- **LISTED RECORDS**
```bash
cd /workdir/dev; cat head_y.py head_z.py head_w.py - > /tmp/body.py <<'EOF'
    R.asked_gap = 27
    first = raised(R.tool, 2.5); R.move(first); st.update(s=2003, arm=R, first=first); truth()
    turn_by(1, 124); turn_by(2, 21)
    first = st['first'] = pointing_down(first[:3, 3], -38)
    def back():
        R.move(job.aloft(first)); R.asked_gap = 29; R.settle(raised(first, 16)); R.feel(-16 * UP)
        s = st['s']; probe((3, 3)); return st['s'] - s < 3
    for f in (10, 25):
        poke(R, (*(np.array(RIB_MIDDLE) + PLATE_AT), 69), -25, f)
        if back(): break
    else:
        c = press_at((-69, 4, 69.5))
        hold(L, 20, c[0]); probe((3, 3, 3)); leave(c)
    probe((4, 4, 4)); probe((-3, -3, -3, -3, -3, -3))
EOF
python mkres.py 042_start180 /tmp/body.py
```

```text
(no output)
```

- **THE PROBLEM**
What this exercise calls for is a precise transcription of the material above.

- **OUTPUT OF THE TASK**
```bash
cd /workdir/dev; cat head_y.py head_z.py head_w.py - > /tmp/body.py <<'EOF'
    R.asked_gap = 27
    first = raised(R.tool, 2.5); R.move(first); st.update(s=2003, arm=R, first=first); truth()
    turn_by(1, 124); turn_by(2, 21)
    first = st['first'] = pointing_down(first[:3, 3], -38)
    def back():
        R.move(job.aloft(first)); R.asked_gap = 29; R.settle(raised(first, 16)); R.feel(-16 * UP)
        s = st['s']; probe((3, 3)); return st['s'] - s < 3
    for f in (10, 25):
        poke(R, (*(np.array(RIB_MIDDLE) + PLATE_AT), 69), -25, f)
        if back(): break
    else:
        c = press_at((-69, 4, 69.5))
        hold(L, 20, c[0]); probe((3, 3, 3)); leave(c)
    probe((4, 4, 4)); probe((-3, -3, -3, -3, -3, -3))
EOF
python mkres.py 042_start180 /tmp/body.py
```

```text
(no output)
```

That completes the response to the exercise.